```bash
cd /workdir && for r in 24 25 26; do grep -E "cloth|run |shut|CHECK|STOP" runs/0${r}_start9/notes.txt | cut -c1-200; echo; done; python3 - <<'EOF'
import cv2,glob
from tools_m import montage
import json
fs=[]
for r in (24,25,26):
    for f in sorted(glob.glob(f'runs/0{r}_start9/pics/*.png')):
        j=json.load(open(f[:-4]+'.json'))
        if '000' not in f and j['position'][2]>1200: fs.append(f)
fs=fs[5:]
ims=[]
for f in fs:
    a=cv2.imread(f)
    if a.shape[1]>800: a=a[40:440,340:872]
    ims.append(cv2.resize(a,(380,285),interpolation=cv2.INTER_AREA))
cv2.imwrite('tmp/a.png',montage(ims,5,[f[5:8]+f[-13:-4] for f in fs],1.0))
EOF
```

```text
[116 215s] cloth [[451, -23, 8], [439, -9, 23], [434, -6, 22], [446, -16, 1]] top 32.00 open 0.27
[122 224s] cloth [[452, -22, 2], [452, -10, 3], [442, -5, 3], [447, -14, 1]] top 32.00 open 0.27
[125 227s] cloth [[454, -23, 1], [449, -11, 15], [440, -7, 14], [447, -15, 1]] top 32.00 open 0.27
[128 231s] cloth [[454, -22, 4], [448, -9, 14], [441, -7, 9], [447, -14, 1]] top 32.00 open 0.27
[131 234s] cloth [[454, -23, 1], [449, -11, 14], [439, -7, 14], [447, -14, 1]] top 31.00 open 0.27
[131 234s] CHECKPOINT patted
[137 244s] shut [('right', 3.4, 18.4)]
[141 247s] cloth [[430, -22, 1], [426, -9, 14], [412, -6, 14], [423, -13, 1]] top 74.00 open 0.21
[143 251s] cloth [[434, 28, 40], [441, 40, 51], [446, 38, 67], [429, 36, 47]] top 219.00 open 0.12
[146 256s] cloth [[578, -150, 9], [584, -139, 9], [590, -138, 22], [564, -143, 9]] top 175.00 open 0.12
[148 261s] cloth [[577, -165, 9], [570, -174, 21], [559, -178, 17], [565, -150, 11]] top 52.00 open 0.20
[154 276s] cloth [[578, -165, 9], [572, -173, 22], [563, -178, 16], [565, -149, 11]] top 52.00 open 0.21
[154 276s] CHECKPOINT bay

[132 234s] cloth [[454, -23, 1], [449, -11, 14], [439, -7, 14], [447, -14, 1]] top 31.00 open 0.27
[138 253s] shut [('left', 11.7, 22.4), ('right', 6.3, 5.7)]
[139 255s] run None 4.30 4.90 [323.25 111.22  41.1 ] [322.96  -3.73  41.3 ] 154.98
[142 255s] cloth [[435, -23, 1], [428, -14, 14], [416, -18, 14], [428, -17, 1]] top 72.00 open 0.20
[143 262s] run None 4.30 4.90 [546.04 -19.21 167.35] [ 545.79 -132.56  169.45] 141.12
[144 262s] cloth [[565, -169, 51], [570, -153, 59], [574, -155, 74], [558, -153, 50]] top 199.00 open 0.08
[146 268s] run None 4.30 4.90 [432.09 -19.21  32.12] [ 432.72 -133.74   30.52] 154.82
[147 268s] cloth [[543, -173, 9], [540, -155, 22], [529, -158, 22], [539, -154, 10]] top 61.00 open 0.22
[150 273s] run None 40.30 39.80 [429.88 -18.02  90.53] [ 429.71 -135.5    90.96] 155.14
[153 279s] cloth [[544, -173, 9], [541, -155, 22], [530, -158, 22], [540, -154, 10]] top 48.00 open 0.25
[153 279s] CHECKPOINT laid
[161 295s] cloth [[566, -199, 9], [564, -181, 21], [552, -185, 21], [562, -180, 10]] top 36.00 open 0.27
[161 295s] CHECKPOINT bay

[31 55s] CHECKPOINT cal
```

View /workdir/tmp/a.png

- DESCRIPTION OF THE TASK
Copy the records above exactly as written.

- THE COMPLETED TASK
```bash
cd /workdir && for r in 24 25 26; do grep -E "cloth|run |shut|CHECK|STOP" runs/0${r}_start9/notes.txt | cut -c1-200; echo; done; python3 - <<'EOF'
import cv2,glob
from tools_m import montage
import json
fs=[]
for r in (24,25,26):
    for f in sorted(glob.glob(f'runs/0{r}_start9/pics/*.png')):
        j=json.load(open(f[:-4]+'.json'))
        if '000' not in f and j['position'][2]>1200: fs.append(f)
fs=fs[5:]
ims=[]
for f in fs:
    a=cv2.imread(f)
    if a.shape[1]>800: a=a[40:440,340:872]
    ims.append(cv2.resize(a,(380,285),interpolation=cv2.INTER_AREA))
cv2.imwrite('tmp/a.png',montage(ims,5,[f[5:8]+f[-13:-4] for f in fs],1.0))
EOF
```

```text
[116 215s] cloth [[451, -23, 8], [439, -9, 23], [434, -6, 22], [446, -16, 1]] top 32.00 open 0.27
[122 224s] cloth [[452, -22, 2], [452, -10, 3], [442, -5, 3], [447, -14, 1]] top 32.00 open 0.27
[125 227s] cloth [[454, -23, 1], [449, -11, 15], [440, -7, 14], [447, -15, 1]] top 32.00 open 0.27
[128 231s] cloth [[454, -22, 4], [448, -9, 14], [441, -7, 9], [447, -14, 1]] top 32.00 open 0.27
[131 234s] cloth [[454, -23, 1], [449, -11, 14], [439, -7, 14], [447, -14, 1]] top 31.00 open 0.27
[131 234s] CHECKPOINT patted
[137 244s] shut [('right', 3.4, 18.4)]
[141 247s] cloth [[430, -22, 1], [426, -9, 14], [412, -6, 14], [423, -13, 1]] top 74.00 open 0.21
[143 251s] cloth [[434, 28, 40], [441, 40, 51], [446, 38, 67], [429, 36, 47]] top 219.00 open 0.12
[146 256s] cloth [[578, -150, 9], [584, -139, 9], [590, -138, 22], [564, -143, 9]] top 175.00 open 0.12
[148 261s] cloth [[577, -165, 9], [570, -174, 21], [559, -178, 17], [565, -150, 11]] top 52.00 open 0.20
[154 276s] cloth [[578, -165, 9], [572, -173, 22], [563, -178, 16], [565, -149, 11]] top 52.00 open 0.21
[154 276s] CHECKPOINT bay

[132 234s] cloth [[454, -23, 1], [449, -11, 14], [439, -7, 14], [447, -14, 1]] top 31.00 open 0.27
[138 253s] shut [('left', 11.7, 22.4), ('right', 6.3, 5.7)]
[139 255s] run None 4.30 4.90 [323.25 111.22  41.1 ] [322.96  -3.73  41.3 ] 154.98
[142 255s] cloth [[435, -23, 1], [428, -14, 14], [416, -18, 14], [428, -17, 1]] top 72.00 open 0.20
[143 262s] run None 4.30 4.90 [546.04 -19.21 167.35] [ 545.79 -132.56  169.45] 141.12
[144 262s] cloth [[565, -169, 51], [570, -153, 59], [574, -155, 74], [558, -153, 50]] top 199.00 open 0.08
[146 268s] run None 4.30 4.90 [432.09 -19.21  32.12] [ 432.72 -133.74   30.52] 154.82
[147 268s] cloth [[543, -173, 9], [540, -155, 22], [529, -158, 22], [539, -154, 10]] top 61.00 open 0.22
[150 273s] run None 40.30 39.80 [429.88 -18.02  90.53] [ 429.71 -135.5    90.96] 155.14
[153 279s] cloth [[544, -173, 9], [541, -155, 22], [530, -158, 22], [540, -154, 10]] top 48.00 open 0.25
[153 279s] CHECKPOINT laid
[161 295s] cloth [[566, -199, 9], [564, -181, 21], [552, -185, 21], [562, -180, 10]] top 36.00 open 0.27
[161 295s] CHECKPOINT bay

[31 55s] CHECKPOINT cal
```

View /workdir/tmp/a.png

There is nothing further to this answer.